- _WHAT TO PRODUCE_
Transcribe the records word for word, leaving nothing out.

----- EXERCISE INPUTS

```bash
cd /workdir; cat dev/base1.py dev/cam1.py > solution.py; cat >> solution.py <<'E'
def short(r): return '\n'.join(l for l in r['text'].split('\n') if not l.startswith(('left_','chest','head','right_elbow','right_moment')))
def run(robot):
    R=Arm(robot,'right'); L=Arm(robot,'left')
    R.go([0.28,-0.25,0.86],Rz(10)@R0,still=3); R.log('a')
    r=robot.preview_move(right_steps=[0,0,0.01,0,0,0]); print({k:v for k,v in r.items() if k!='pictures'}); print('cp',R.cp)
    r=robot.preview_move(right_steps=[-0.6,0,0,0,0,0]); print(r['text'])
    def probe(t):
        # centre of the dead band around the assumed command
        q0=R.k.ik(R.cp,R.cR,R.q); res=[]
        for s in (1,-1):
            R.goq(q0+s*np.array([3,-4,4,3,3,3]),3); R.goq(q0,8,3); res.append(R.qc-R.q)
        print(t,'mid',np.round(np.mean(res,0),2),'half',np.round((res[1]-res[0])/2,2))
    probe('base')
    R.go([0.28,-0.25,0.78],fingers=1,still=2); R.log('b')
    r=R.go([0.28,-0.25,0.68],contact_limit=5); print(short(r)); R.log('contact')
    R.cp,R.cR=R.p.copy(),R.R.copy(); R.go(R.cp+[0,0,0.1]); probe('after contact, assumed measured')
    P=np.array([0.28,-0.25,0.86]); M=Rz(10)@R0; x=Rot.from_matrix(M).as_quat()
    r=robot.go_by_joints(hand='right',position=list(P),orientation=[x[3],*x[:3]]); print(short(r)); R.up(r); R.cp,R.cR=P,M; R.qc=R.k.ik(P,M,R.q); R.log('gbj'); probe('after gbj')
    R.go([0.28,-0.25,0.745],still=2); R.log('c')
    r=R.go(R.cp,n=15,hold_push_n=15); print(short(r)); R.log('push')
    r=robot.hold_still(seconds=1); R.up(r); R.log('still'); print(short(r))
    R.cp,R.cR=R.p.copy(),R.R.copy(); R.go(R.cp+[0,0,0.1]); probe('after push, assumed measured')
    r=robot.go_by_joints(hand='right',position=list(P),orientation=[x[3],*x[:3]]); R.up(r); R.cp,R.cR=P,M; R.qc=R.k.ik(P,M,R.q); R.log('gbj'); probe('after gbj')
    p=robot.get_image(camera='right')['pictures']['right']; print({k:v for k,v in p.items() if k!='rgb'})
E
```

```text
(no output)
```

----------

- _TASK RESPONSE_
```bash
cd /workdir; cat dev/base1.py dev/cam1.py > solution.py; cat >> solution.py <<'E'
def short(r): return '\n'.join(l for l in r['text'].split('\n') if not l.startswith(('left_','chest','head','right_elbow','right_moment')))
def run(robot):
    R=Arm(robot,'right'); L=Arm(robot,'left')
    R.go([0.28,-0.25,0.86],Rz(10)@R0,still=3); R.log('a')
    r=robot.preview_move(right_steps=[0,0,0.01,0,0,0]); print({k:v for k,v in r.items() if k!='pictures'}); print('cp',R.cp)
    r=robot.preview_move(right_steps=[-0.6,0,0,0,0,0]); print(r['text'])
    def probe(t):
        # centre of the dead band around the assumed command
        q0=R.k.ik(R.cp,R.cR,R.q); res=[]
        for s in (1,-1):
            R.goq(q0+s*np.array([3,-4,4,3,3,3]),3); R.goq(q0,8,3); res.append(R.qc-R.q)
        print(t,'mid',np.round(np.mean(res,0),2),'half',np.round((res[1]-res[0])/2,2))
    probe('base')
    R.go([0.28,-0.25,0.78],fingers=1,still=2); R.log('b')
    r=R.go([0.28,-0.25,0.68],contact_limit=5); print(short(r)); R.log('contact')
    R.cp,R.cR=R.p.copy(),R.R.copy(); R.go(R.cp+[0,0,0.1]); probe('after contact, assumed measured')
    P=np.array([0.28,-0.25,0.86]); M=Rz(10)@R0; x=Rot.from_matrix(M).as_quat()
    r=robot.go_by_joints(hand='right',position=list(P),orientation=[x[3],*x[:3]]); print(short(r)); R.up(r); R.cp,R.cR=P,M; R.qc=R.k.ik(P,M,R.q); R.log('gbj'); probe('after gbj')
    R.go([0.28,-0.25,0.745],still=2); R.log('c')
    r=R.go(R.cp,n=15,hold_push_n=15); print(short(r)); R.log('push')
    r=robot.hold_still(seconds=1); R.up(r); R.log('still'); print(short(r))
    R.cp,R.cR=R.p.copy(),R.R.copy(); R.go(R.cp+[0,0,0.1]); probe('after push, assumed measured')
    r=robot.go_by_joints(hand='right',position=list(P),orientation=[x[3],*x[:3]]); R.up(r); R.cp,R.cR=P,M; R.qc=R.k.ik(P,M,R.q); R.log('gbj'); probe('after gbj')
    p=robot.get_image(camera='right')['pictures']['right']; print({k:v for k,v in p.items() if k!='rgb'})
E
```

```text
(no output)
```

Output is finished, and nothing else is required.